未来へとつながる道理として 伝統構法をとらえる。

第二部:私たちの道理(つづき)

歴史的建造物の修復から学ぶことを語る風基建設の渡邉隆さん(左)、千尋建築事務所の奥隅俊男さん(右)。

「私たちの道理」二つめの発表は、歴史的建造物の修復に携わる渡邉隆さん、奥隅俊男さん。「古い建物と対話していく中から修復の糸口を見つけ、道理を見極めた修復を行っている」という事例を、スライドをまじえて紹介した。。

現行法の中で「古い道理」をどのようにに実践しているかを語る木住研の宮越喜彦さん

最後は宮越喜彦さん。

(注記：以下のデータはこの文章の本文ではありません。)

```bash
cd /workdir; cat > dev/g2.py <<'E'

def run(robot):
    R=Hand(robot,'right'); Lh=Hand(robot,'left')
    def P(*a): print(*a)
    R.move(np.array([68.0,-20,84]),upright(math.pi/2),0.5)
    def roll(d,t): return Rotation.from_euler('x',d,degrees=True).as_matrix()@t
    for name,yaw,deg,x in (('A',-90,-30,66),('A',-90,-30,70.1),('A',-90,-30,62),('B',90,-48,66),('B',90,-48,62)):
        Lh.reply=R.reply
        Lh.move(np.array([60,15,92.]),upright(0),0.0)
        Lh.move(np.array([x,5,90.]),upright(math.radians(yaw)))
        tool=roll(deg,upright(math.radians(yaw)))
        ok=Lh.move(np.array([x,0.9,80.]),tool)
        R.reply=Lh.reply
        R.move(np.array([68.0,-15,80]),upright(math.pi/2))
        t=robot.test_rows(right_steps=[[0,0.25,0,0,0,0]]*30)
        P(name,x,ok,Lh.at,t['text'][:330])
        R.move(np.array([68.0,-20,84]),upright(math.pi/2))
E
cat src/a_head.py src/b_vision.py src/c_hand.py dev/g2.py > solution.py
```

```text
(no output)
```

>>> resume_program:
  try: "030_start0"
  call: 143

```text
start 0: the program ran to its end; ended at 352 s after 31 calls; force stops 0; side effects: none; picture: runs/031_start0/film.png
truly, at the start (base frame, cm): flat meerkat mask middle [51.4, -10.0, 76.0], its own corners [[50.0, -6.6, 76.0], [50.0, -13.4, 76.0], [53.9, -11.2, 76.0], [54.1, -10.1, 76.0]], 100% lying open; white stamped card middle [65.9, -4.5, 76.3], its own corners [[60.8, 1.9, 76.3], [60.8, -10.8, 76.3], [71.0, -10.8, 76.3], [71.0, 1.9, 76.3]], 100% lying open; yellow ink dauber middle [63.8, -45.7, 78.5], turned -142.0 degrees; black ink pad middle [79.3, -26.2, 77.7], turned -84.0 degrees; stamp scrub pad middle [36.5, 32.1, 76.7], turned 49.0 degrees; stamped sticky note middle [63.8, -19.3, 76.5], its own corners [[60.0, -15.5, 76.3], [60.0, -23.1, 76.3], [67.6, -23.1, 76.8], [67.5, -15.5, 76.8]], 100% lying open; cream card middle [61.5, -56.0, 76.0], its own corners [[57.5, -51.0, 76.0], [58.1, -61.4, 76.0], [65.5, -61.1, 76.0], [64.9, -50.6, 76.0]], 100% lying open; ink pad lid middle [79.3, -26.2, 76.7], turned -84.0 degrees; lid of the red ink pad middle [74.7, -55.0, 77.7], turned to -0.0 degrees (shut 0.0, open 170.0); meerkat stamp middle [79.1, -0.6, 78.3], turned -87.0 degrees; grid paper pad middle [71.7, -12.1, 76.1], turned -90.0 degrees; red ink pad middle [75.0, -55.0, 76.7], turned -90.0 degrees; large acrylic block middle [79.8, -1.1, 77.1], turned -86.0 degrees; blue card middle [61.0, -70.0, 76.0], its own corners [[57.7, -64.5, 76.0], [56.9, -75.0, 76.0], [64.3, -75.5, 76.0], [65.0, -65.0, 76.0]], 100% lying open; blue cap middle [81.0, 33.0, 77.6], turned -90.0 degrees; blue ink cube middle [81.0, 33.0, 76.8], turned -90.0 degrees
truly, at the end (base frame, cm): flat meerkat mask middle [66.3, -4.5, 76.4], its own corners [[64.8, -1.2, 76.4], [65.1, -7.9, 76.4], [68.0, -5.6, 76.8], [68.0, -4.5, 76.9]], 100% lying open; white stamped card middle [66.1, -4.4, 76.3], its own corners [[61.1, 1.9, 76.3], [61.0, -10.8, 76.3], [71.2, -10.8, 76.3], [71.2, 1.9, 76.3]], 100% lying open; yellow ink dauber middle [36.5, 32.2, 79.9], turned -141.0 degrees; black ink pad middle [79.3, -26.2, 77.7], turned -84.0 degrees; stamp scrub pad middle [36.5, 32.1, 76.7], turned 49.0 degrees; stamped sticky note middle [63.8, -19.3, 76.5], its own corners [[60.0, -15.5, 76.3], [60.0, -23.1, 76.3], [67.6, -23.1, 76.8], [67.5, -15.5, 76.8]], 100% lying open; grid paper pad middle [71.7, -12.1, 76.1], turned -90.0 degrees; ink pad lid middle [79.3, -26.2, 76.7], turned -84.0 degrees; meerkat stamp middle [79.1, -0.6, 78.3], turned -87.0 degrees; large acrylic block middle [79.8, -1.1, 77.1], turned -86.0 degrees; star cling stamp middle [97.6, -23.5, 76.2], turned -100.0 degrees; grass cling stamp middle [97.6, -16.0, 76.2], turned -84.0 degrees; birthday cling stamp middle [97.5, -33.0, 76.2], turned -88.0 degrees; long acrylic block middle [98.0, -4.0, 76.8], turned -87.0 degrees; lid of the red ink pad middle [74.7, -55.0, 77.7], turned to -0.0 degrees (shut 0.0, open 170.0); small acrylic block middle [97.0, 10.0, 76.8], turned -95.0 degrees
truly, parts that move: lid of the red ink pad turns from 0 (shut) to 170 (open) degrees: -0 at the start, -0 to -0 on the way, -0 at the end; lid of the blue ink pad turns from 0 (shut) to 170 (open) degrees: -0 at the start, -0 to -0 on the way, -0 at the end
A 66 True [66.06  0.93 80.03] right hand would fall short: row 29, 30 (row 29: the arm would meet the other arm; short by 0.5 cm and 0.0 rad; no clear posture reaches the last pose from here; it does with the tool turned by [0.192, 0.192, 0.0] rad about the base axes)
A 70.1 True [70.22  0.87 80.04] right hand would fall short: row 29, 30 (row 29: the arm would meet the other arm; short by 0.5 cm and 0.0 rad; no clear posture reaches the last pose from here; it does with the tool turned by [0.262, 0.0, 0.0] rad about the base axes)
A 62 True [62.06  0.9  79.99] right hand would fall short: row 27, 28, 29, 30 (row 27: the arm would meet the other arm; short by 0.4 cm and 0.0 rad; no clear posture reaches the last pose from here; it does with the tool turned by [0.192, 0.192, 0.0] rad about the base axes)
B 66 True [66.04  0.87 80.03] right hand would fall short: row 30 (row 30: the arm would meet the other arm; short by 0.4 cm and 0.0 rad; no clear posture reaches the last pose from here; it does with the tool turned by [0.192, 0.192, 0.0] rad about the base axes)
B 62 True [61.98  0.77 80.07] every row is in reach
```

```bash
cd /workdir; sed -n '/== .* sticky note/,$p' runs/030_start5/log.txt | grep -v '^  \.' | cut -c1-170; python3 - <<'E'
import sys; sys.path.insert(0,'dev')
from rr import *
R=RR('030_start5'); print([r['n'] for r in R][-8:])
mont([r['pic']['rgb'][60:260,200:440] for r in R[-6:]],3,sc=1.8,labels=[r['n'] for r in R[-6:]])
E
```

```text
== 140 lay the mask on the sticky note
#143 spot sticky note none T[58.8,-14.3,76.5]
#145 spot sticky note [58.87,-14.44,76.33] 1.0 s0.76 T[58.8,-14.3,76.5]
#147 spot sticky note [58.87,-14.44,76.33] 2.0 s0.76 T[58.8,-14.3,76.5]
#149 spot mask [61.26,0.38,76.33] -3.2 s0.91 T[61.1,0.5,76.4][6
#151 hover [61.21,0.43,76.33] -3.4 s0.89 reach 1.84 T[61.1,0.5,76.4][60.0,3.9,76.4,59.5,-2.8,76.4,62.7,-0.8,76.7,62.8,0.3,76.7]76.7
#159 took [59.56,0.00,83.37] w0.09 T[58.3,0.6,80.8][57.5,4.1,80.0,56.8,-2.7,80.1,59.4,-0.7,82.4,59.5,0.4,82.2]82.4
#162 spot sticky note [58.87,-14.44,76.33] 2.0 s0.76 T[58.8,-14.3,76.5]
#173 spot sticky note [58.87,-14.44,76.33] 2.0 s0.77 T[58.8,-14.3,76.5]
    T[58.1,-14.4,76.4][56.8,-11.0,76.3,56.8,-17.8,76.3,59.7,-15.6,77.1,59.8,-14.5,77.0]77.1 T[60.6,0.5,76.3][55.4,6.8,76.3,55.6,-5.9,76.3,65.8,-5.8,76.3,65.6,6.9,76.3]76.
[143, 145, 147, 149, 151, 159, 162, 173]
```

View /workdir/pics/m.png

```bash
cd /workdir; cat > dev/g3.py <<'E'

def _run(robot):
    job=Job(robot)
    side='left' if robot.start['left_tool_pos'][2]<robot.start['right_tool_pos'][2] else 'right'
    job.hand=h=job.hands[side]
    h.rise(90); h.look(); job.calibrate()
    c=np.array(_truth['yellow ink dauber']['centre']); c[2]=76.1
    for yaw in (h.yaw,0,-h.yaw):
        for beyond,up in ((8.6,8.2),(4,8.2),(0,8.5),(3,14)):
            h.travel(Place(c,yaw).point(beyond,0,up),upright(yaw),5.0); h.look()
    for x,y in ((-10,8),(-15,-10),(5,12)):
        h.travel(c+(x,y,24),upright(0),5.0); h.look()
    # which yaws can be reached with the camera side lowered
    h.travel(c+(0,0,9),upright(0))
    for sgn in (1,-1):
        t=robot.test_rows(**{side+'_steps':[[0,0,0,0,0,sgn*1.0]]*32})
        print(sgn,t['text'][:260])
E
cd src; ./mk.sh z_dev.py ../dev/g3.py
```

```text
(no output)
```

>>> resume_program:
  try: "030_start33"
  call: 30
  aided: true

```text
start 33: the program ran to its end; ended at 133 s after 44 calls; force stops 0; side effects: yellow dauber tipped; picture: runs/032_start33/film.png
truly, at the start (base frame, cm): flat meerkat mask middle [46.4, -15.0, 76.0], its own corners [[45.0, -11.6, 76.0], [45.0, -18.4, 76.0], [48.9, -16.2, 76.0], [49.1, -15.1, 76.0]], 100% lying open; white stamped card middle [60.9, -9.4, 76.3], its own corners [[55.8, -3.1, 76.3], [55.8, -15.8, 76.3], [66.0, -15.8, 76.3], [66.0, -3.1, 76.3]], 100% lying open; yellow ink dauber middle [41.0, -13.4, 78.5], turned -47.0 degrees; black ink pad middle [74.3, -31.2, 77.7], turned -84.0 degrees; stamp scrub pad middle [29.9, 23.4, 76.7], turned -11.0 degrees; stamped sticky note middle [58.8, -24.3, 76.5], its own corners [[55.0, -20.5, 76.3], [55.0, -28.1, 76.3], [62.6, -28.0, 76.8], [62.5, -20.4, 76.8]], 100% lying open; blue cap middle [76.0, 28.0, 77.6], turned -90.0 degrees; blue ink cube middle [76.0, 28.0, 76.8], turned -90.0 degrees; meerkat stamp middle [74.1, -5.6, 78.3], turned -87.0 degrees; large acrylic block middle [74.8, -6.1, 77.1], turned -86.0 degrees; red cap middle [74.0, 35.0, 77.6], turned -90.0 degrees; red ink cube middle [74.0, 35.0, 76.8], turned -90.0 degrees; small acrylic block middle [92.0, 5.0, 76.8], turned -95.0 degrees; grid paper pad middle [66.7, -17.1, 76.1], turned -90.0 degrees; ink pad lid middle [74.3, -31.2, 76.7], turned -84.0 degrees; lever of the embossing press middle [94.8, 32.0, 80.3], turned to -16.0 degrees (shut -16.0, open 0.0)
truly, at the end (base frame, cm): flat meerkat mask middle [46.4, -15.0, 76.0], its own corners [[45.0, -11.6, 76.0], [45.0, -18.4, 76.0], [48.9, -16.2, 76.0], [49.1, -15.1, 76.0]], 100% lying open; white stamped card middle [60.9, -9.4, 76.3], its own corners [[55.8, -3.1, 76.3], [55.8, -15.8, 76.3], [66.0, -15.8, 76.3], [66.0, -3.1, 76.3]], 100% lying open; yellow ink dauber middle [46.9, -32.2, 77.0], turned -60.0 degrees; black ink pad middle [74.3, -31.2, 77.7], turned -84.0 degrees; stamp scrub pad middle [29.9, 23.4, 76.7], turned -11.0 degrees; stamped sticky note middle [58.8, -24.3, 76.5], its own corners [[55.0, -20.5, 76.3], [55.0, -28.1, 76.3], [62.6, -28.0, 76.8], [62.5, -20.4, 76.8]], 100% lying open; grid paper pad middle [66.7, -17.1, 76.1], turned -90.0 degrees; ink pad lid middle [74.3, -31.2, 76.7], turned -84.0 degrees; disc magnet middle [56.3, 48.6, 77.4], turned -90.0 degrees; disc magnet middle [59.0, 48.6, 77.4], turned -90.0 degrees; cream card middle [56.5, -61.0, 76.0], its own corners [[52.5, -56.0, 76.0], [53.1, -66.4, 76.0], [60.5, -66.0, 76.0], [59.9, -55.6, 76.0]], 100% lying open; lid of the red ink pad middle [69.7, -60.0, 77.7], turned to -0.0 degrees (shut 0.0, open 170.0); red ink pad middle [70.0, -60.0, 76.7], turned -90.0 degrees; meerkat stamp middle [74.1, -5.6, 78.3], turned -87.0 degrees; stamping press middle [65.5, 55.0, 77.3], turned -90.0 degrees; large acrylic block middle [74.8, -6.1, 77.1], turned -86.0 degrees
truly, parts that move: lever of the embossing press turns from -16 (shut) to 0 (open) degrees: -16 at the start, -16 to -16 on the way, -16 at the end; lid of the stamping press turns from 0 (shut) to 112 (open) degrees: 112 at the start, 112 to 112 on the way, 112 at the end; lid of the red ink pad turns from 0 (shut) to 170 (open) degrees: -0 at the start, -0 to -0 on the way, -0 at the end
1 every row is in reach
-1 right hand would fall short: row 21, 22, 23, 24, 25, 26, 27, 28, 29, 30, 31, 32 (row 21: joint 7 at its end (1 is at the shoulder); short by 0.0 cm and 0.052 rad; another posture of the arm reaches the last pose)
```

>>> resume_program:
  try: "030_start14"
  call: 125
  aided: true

現行法に合わせながら、構造・防災・室内環境面で「古い道理」をどう実践できるかを大きく概観した。告示改正により、準防火地域でも土壁+板張りの家づくりが出来るなど「古い道理」が通る部分も増え、「古い道理」の家を再評価する方向の実験も行われているなど、具体的な説明が続き、会員間の情報共有という面で大きな収穫があった。「堂々と伝統的構法に取り組む時代になった」という前向きな発言に、参加者からの反応も大きかった。。

第三部:わたしの考える「道理」

わたしの考える「道理」と題した講演をしてくださった増田建築構造事務所の増田一眞先生。

初日最後の発表プログラムの締めくくりとして、木構造研究の第一人者であり、歴史から学んだ構法を新伝統木構法として、現代に活かす 努力を続けてきたことで多くの人の心を伝統構法の見直しへと向かわせる牽引力ともなった増田一眞先生による「わたしのの考える『道理』」と題した講演が行われた。「日本の建築はずっと職人がつくってきたし、これからもそうあるべき」という発言が印象的だった。

ひとりひとりの顔が見える懇親会

東京大会、総会を通して書記をつとめた、けやき建築設計の畔上順平さん。今回の報告の元原稿も執筆(おつかれさまでした!)。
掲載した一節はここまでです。